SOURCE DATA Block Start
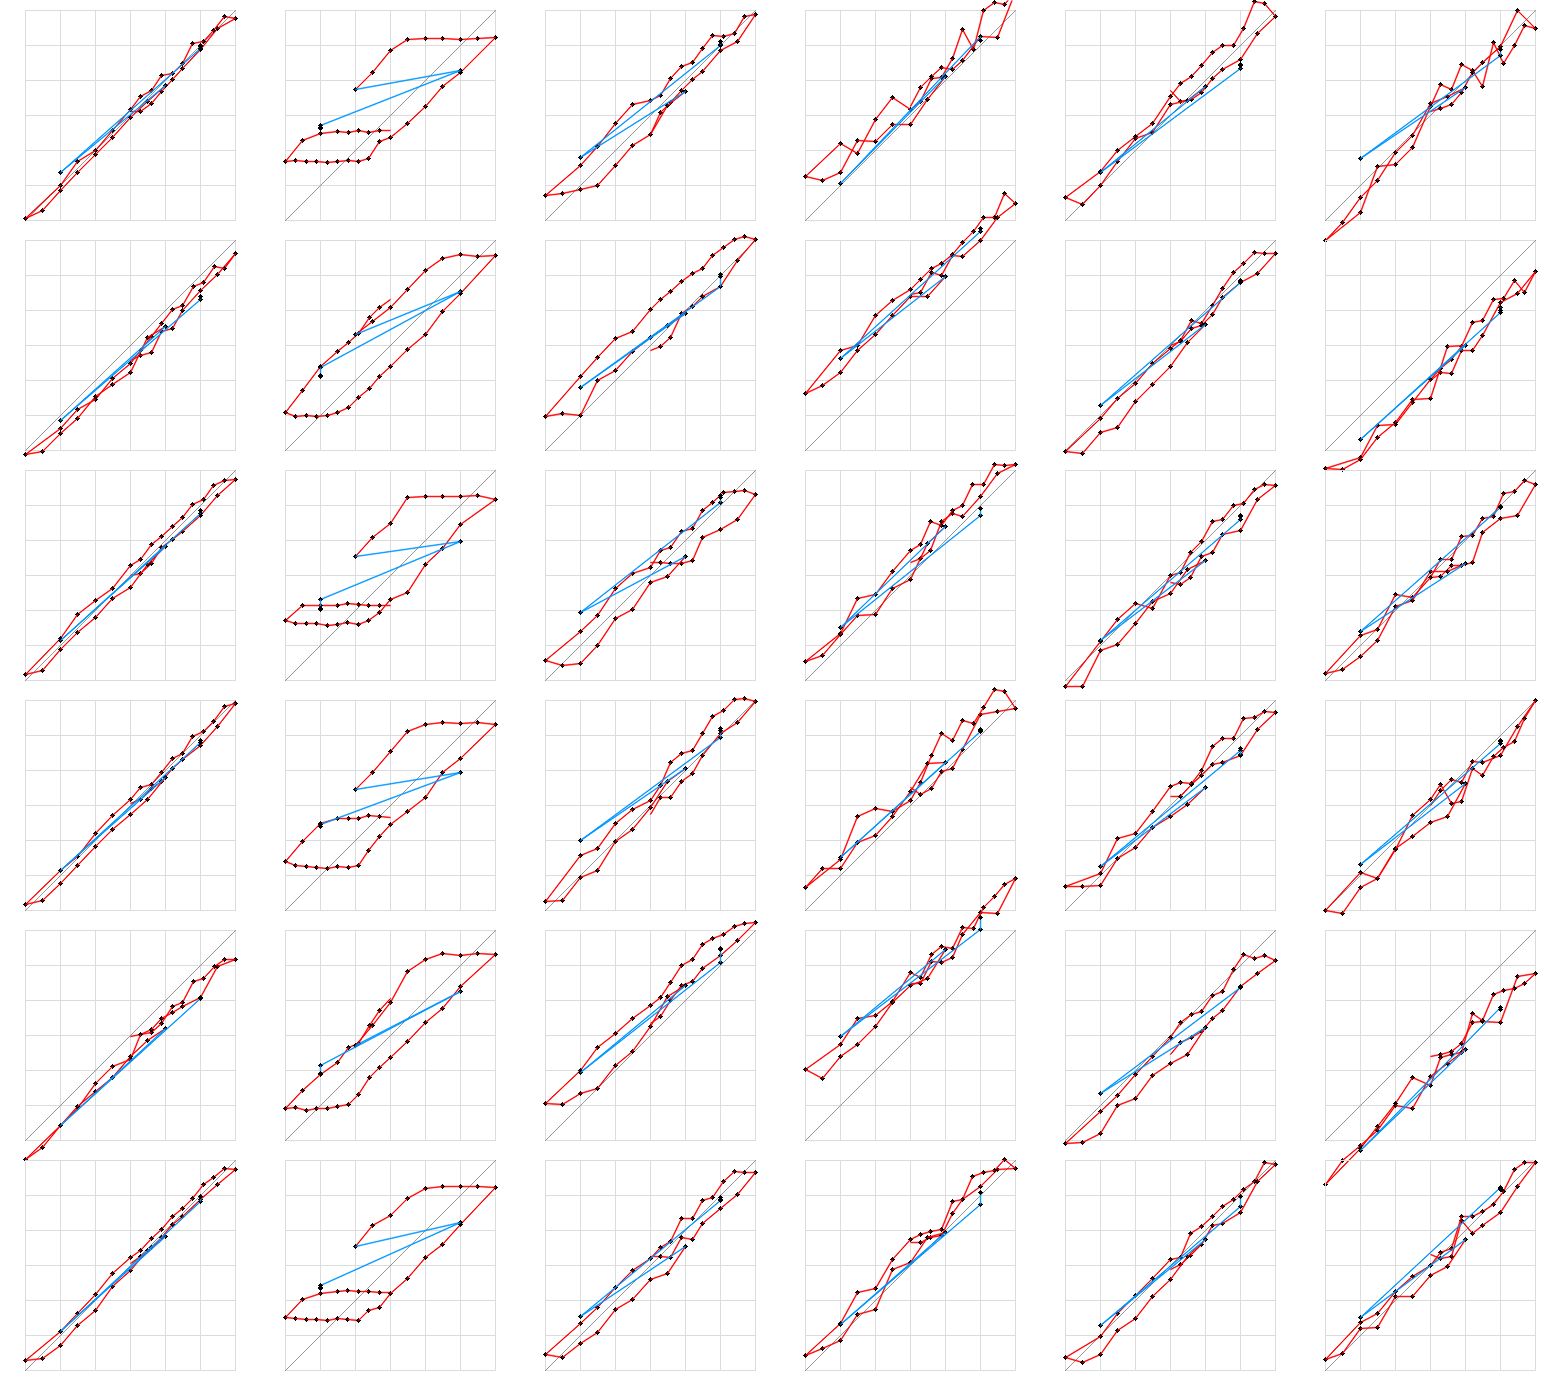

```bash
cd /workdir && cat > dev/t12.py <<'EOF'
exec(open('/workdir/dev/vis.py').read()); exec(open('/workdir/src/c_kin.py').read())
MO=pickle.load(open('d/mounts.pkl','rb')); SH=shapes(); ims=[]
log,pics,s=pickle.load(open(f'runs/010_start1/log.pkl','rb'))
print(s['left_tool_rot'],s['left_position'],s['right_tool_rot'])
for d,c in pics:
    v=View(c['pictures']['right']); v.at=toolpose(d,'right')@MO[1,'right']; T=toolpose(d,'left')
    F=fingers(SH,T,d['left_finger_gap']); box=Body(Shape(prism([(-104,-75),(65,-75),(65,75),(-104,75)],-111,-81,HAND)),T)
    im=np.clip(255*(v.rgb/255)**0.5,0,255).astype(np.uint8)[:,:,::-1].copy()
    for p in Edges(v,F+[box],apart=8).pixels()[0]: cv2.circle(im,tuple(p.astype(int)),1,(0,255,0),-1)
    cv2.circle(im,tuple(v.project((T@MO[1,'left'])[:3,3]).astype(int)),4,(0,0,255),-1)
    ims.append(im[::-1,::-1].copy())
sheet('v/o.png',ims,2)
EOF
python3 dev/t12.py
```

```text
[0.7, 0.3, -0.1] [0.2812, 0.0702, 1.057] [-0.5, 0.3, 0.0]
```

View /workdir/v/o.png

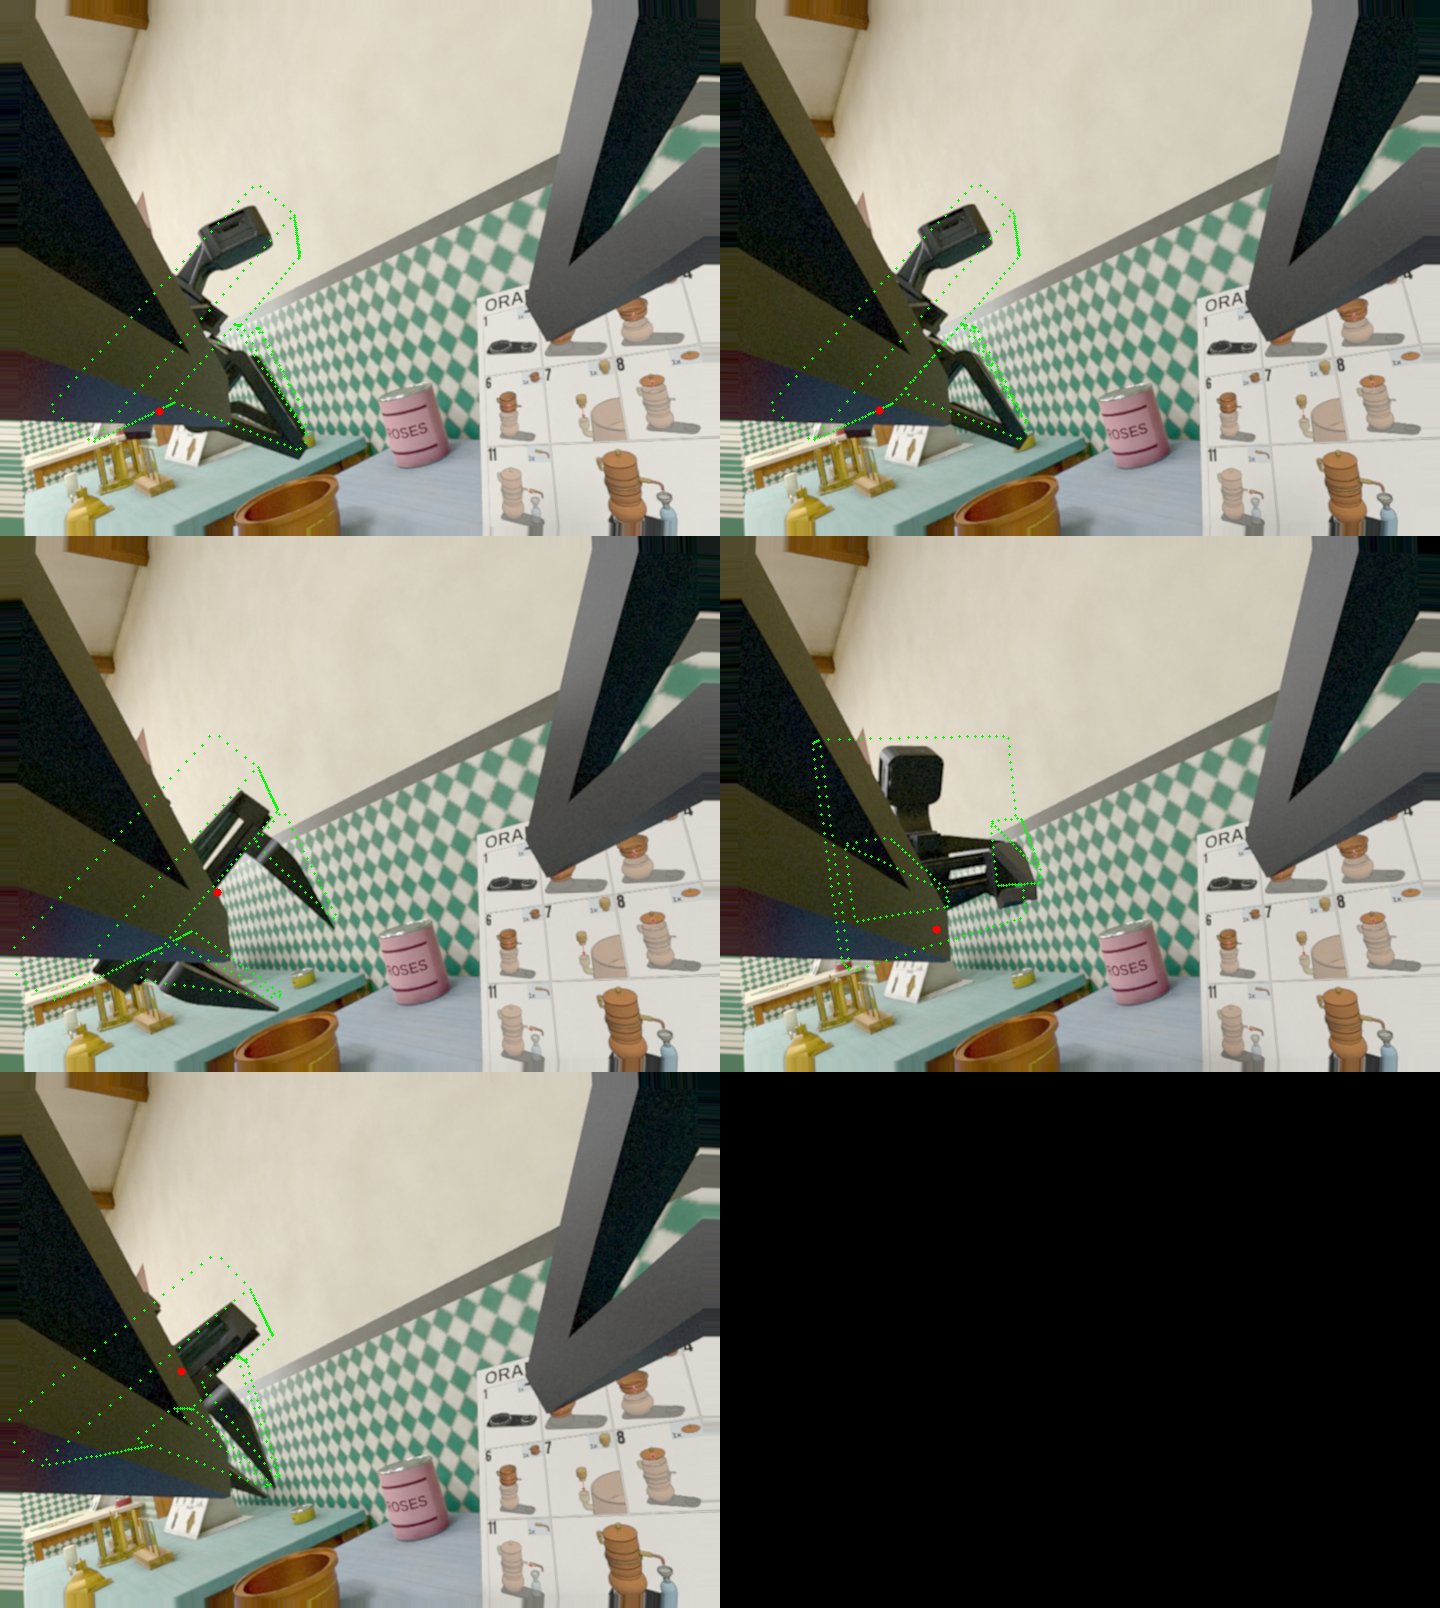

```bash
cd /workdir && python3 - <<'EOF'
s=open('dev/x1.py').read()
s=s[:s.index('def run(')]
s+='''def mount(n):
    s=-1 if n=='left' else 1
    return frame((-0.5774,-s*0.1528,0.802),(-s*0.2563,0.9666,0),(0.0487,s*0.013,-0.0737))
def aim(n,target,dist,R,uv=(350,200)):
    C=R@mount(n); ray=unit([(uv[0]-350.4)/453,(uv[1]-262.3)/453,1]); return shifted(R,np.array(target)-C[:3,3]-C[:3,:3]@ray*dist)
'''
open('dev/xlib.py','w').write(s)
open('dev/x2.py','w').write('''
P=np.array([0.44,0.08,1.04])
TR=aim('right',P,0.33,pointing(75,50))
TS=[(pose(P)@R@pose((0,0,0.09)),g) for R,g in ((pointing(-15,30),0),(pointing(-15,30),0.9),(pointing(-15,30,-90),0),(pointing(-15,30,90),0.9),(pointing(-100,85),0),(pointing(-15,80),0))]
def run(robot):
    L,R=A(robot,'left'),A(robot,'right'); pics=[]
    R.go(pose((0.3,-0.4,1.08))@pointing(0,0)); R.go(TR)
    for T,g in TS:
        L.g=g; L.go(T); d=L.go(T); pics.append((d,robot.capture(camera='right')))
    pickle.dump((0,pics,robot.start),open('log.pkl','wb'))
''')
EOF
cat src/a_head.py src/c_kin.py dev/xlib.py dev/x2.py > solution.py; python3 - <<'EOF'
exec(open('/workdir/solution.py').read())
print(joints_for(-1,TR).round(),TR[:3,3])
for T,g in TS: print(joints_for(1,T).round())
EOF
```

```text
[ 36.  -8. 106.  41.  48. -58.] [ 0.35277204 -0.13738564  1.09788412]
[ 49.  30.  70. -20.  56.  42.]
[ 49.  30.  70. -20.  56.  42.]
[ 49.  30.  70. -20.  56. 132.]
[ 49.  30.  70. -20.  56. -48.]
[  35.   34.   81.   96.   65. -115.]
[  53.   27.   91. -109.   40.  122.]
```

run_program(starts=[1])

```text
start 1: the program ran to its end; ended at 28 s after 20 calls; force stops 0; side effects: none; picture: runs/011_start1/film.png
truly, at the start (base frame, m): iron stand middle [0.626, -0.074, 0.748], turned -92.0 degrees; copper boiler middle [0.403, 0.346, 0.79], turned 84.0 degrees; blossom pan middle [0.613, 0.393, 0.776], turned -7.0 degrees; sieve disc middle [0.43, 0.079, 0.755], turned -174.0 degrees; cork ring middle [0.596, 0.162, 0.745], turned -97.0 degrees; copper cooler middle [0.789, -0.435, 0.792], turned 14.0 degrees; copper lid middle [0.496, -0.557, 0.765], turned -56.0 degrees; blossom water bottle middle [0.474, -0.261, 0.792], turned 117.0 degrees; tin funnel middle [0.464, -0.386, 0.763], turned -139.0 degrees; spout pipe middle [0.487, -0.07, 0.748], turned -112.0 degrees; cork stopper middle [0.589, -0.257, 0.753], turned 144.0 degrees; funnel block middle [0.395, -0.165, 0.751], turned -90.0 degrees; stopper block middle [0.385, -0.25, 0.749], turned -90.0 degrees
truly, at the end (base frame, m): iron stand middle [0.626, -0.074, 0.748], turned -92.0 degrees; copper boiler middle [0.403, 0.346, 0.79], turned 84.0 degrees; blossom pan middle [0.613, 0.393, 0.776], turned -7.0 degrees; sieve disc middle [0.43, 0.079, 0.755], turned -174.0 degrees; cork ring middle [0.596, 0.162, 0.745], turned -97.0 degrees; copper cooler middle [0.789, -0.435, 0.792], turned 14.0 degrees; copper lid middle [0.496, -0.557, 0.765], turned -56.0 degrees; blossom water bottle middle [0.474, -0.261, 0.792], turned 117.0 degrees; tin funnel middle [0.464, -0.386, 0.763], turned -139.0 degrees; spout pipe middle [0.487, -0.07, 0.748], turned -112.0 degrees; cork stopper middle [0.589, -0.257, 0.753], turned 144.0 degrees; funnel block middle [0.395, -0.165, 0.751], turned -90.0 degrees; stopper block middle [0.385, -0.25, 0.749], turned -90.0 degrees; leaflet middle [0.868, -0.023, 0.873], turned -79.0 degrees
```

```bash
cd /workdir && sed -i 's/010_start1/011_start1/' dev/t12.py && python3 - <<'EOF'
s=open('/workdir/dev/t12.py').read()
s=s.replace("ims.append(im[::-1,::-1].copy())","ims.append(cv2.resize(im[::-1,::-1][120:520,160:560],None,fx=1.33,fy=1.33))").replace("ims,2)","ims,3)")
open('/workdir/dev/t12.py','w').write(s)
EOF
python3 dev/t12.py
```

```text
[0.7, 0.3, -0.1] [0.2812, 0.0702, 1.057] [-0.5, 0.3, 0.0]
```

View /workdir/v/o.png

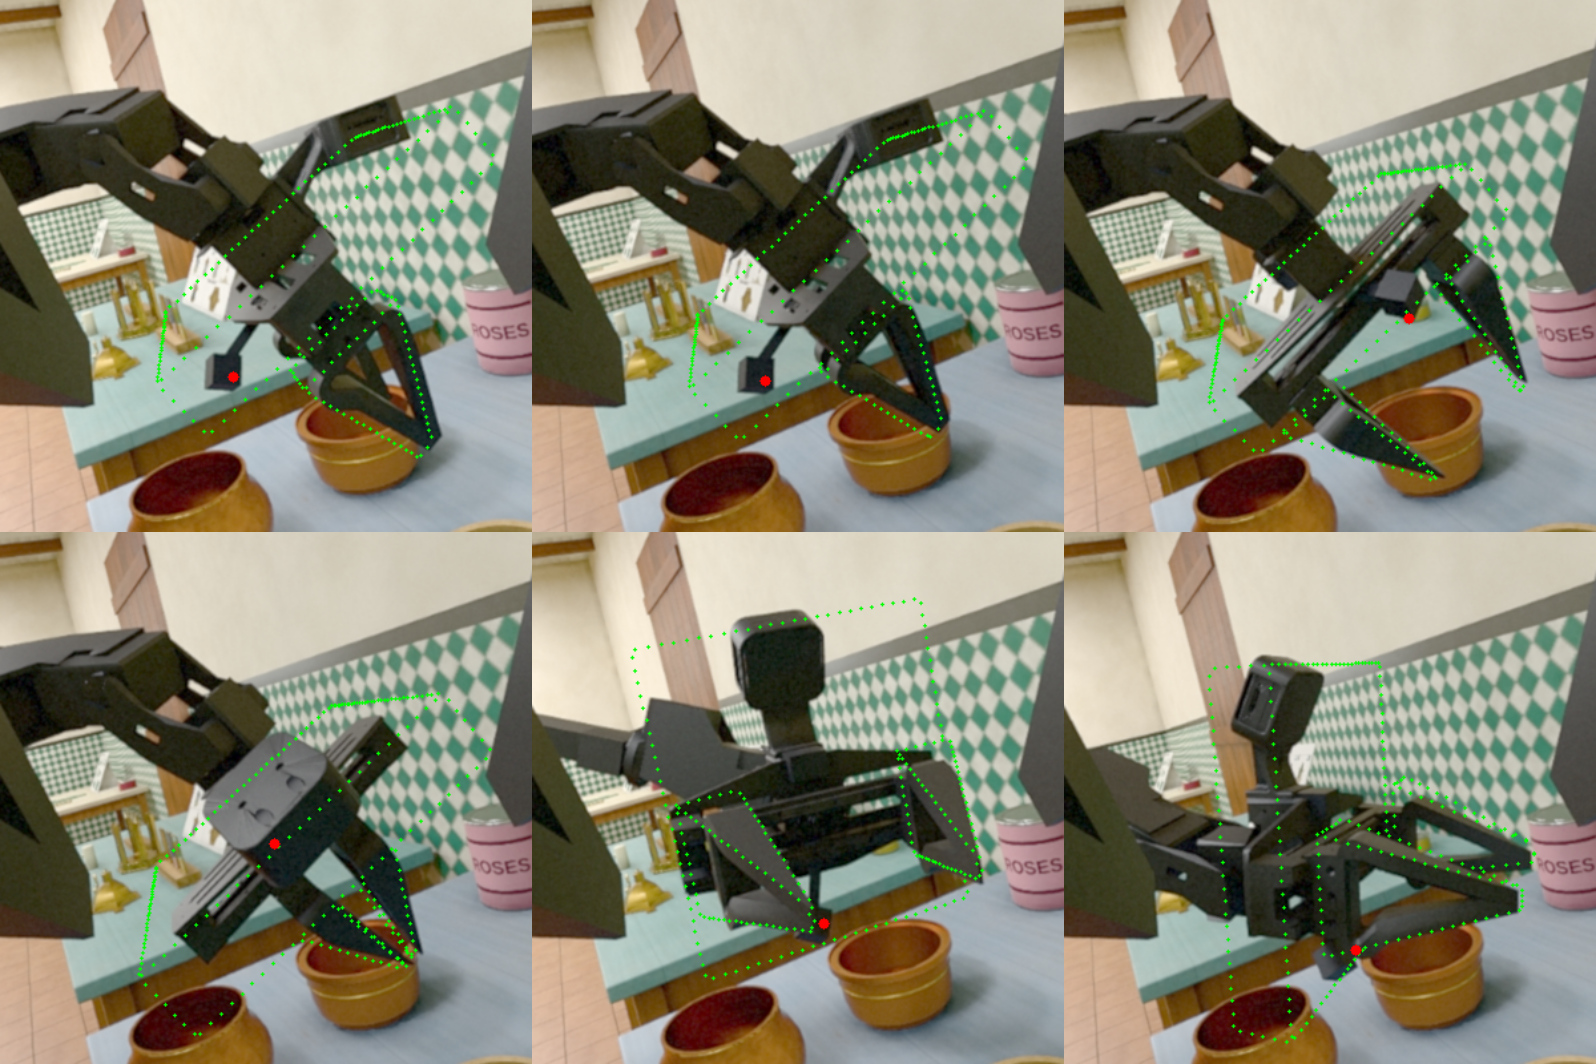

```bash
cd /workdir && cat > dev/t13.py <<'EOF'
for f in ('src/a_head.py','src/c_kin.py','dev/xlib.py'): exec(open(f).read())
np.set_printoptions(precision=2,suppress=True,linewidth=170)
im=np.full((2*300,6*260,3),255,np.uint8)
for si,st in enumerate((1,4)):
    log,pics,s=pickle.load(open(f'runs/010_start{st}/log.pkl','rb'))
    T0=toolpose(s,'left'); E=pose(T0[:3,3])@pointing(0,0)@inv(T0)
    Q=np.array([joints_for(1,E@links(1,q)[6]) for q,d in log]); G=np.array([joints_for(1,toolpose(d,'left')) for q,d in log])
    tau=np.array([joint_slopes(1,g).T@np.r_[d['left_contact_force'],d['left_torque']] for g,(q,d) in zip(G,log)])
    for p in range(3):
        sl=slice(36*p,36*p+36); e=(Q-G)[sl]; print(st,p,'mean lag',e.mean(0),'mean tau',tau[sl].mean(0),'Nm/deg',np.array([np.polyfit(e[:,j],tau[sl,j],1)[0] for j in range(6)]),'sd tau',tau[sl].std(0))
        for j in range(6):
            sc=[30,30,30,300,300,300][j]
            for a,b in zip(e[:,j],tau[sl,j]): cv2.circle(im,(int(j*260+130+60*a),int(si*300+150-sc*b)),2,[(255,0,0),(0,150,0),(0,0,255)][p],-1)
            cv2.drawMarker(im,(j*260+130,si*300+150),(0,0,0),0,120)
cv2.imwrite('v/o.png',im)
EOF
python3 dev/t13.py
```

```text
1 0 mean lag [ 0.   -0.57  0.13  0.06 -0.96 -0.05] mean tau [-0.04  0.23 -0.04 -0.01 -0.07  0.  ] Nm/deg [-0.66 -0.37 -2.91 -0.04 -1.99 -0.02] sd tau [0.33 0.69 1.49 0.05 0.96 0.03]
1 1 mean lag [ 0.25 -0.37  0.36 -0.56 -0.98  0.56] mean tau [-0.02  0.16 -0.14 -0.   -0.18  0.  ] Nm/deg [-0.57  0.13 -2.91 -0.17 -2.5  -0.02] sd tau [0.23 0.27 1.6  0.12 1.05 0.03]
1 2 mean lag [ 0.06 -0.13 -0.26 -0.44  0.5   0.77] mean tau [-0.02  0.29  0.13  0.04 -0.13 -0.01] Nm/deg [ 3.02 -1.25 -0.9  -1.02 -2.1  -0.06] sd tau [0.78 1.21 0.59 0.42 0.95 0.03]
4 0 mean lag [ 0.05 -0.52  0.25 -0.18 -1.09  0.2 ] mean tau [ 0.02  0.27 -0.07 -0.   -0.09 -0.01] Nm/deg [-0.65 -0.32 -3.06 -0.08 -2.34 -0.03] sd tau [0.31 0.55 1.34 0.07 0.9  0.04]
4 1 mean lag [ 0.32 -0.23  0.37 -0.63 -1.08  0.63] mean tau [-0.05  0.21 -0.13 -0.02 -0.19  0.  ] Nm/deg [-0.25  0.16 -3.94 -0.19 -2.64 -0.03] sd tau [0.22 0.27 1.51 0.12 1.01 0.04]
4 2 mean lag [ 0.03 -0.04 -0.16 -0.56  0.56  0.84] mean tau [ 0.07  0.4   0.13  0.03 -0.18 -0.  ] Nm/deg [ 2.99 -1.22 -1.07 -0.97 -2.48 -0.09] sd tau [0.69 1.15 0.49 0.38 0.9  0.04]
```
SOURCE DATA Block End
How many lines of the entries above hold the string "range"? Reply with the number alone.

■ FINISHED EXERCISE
3